Dive Brief:
- Valeant Pharmaceuticals' plans to grow its dermatology business hit a snag Monday, when the specialty drugmaker disclosed that the Food and Drug Administration had declined to approve an experimental psoriasis treatment key to the unit's turnaround.
- The regulator issued a Complete Response Letter for Valeant's Duobrii, flagging questions related to the drug's pharmacokinetics, according to a June 18 statement from the company. Valeant was quick to note, however, that no issues were identified with Duobrii's clinical safety, efficacy, or manufacturing processes.
- Shares in the pharma fell 6% Monday morning. While Valeant has made some progress in its multi-year rebuild, the company remains heavily indebted and has struggled to grow outside of its top eye care and Salix brands.
Dive Insight:
Duobrii, a topical lotion for plaque psoriasis that combines a steroid with the retinoid tazarotene, is one of a handful of new drugs that Valeant has dubbed the "significant seven."
Valeant expects the seven drugs, which currently account for less than $100 million in annual revenues, to earn more than $1 billion within the next five years. The products figure to be a key part of the company's turnaround plans. Yet, it's also reflective of the bruised state of Valeant's R&D that the company doesn't see a blockbuster opportunity for any one of its experimental drugs.
Now infamous for its rapid implosion, Valeant has faced the difficult transition of moving from a model predicated on acquisitions and price hikes to a more traditional research approach to business development.
That transition has come with some setbacks. Approval of a key eye drug was delayed for over a year, for example, thanks to issues at a manufacturing plant in Florida.

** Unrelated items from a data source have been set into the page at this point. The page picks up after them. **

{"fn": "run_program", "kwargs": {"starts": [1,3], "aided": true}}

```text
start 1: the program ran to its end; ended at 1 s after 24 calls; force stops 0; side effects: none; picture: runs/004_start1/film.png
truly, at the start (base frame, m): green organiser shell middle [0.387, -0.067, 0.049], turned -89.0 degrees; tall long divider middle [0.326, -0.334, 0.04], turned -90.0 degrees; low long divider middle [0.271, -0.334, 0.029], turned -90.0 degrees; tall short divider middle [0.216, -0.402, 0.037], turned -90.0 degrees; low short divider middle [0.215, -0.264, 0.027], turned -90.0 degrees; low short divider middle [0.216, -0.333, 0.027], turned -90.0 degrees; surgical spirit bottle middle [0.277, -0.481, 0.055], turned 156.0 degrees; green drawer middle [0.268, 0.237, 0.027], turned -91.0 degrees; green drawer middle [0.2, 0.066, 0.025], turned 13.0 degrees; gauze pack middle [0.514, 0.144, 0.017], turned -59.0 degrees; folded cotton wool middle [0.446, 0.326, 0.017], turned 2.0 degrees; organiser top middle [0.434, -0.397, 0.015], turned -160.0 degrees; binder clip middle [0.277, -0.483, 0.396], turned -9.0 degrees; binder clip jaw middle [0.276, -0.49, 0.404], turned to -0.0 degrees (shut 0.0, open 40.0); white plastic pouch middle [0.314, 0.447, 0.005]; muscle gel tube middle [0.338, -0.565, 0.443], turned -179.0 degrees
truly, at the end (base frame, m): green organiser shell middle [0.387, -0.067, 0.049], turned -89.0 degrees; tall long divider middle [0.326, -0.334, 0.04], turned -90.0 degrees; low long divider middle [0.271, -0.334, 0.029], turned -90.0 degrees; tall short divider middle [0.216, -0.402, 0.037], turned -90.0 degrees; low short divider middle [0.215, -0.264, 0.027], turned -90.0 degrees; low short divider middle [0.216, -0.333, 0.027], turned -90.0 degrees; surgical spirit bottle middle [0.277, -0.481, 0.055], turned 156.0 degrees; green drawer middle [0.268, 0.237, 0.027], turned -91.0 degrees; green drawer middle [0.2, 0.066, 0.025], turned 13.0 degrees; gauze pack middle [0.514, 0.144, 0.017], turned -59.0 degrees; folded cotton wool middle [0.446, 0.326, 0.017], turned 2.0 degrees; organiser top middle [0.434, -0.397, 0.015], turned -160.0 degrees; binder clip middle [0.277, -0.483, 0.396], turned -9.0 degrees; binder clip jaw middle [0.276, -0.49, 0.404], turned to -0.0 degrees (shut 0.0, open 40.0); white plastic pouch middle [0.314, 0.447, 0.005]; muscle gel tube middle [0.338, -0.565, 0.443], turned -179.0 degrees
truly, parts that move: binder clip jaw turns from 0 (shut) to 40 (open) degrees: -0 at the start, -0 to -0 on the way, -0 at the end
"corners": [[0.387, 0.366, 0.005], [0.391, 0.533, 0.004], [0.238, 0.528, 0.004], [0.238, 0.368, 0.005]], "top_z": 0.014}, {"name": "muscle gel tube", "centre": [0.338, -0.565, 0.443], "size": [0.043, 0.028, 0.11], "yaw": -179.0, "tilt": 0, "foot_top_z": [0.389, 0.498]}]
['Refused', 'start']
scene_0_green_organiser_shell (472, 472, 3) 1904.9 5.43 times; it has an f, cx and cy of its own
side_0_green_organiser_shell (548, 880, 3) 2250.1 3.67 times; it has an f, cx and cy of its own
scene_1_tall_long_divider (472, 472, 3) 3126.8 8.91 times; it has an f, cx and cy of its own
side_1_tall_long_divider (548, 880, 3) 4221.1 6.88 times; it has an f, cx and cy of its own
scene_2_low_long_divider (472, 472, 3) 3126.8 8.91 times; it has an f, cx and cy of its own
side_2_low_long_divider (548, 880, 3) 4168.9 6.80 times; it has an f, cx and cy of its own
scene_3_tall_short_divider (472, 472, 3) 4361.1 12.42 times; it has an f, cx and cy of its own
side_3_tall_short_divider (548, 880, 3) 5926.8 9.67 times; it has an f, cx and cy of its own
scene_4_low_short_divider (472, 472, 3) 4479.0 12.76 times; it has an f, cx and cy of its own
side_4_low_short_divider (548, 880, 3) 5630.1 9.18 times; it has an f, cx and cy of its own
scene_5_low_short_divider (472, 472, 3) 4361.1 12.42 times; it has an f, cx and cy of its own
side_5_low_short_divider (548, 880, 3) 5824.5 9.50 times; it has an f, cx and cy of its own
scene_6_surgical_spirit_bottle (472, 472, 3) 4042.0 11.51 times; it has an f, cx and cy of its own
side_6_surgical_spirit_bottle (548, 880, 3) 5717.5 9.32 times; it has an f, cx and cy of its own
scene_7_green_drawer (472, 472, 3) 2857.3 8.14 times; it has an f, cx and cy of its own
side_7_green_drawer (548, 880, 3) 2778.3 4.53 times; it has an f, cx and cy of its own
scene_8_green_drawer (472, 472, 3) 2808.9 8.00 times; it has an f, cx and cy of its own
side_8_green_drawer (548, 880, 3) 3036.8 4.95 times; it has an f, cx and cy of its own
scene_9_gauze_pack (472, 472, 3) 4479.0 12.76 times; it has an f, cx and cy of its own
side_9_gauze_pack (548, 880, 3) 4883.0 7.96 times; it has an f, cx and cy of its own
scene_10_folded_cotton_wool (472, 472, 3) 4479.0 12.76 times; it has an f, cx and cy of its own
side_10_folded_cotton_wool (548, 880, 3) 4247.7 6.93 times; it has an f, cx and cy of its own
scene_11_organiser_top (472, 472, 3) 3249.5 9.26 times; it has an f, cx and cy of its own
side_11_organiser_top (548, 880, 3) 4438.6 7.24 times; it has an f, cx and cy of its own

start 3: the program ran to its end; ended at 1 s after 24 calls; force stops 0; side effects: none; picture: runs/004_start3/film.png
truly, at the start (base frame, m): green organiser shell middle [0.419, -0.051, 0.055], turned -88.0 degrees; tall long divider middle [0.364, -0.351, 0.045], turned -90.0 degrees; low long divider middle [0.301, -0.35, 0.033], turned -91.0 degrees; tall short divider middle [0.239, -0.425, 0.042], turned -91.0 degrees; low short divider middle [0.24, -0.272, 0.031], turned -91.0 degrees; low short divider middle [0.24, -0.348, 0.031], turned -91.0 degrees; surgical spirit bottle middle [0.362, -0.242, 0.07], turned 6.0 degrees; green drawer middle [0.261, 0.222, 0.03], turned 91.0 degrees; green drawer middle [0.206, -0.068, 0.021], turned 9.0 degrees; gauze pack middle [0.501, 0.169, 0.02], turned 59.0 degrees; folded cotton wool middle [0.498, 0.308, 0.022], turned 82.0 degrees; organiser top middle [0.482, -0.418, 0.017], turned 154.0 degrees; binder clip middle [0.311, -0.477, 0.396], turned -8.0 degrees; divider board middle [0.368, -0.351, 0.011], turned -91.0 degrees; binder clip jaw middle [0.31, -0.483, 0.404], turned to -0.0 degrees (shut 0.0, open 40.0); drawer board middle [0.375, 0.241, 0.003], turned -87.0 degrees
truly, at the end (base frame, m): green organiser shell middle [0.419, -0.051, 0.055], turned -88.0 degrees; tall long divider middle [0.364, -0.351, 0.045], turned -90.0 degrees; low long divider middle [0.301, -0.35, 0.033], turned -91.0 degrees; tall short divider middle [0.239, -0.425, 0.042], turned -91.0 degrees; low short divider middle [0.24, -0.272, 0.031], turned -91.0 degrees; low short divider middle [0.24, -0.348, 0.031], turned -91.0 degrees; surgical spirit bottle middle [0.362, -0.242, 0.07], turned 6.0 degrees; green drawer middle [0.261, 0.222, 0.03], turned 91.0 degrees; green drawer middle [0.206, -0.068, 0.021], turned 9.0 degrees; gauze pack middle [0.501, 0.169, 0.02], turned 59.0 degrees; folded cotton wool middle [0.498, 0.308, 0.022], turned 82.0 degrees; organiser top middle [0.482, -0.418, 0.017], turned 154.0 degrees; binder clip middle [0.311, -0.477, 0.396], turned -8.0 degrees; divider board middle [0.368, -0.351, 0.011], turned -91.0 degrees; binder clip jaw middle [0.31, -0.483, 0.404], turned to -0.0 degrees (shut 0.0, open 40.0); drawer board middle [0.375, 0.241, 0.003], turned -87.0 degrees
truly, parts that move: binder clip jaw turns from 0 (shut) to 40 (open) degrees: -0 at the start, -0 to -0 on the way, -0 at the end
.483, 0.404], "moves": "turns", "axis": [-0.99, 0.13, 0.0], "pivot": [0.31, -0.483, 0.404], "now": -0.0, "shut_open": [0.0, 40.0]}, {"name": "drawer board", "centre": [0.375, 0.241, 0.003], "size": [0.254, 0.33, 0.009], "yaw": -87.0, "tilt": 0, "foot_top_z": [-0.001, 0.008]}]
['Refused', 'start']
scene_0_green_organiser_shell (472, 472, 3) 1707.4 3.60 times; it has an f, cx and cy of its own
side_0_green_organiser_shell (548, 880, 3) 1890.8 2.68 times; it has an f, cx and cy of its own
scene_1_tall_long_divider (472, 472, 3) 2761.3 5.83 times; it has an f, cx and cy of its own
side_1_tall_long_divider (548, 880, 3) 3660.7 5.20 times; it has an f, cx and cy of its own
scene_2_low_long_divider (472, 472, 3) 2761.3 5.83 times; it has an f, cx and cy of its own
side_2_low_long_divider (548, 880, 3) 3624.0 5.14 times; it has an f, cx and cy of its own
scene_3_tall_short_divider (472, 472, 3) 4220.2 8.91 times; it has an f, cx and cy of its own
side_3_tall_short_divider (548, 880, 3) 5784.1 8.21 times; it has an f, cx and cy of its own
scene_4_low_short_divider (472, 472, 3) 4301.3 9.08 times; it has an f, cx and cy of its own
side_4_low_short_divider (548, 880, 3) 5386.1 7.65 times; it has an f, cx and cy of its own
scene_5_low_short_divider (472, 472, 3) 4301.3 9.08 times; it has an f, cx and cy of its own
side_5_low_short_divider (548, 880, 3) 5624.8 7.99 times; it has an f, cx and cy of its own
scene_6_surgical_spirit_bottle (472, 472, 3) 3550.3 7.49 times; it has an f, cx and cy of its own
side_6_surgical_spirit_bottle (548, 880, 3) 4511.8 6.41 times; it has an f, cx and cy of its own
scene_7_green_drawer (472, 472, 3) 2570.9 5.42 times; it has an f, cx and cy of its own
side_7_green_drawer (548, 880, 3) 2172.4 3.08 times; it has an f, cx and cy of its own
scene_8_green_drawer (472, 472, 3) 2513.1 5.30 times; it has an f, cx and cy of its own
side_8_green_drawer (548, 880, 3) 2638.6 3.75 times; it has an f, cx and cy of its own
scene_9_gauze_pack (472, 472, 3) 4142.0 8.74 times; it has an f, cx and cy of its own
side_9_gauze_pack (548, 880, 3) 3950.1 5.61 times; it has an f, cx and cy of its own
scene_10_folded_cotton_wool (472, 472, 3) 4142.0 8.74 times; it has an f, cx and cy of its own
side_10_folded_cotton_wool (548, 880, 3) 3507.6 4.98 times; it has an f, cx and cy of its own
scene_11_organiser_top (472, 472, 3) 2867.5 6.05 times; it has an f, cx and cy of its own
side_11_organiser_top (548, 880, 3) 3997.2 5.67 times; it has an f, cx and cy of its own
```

Three of the drugs marked as members of the "significant seven" are designed to treat psoriasis: the recently approved Siliq (brodalumab), Duobrii and another experimental treatment known as Bryhali or IDP-122.
Recognizing that its rebuild in dermatology was moving slowly, Valeant in January increased its sales force in dermatology by 25% and prioritized psoriasis as a therapeutic area.
Both steps are aimed at laying the groundwork to double dermatology sales over the next five years — a challenge made clear by a 42% year-over-year drop in revenues from the company's ortho dermatologics unit in the first quarter.
It's not clear how long the CRL might delay Duobrii. That the FDA apparently had no concerns on the drug's clinical profile or its manufacturing is a positive for the company. Still, the rejection pushes out the drug's potential arrival on the market and could slow the company's dermatology ramp-up.
"We are working to resolve this matter expeditiously and have already requested a meeting with the FDA," Valeant CEO Joseph Papa said in a statement.
A decision from the regulator on Bryhali is expected in October, while another experimental drug for acne could receive a nod from the FDA in August.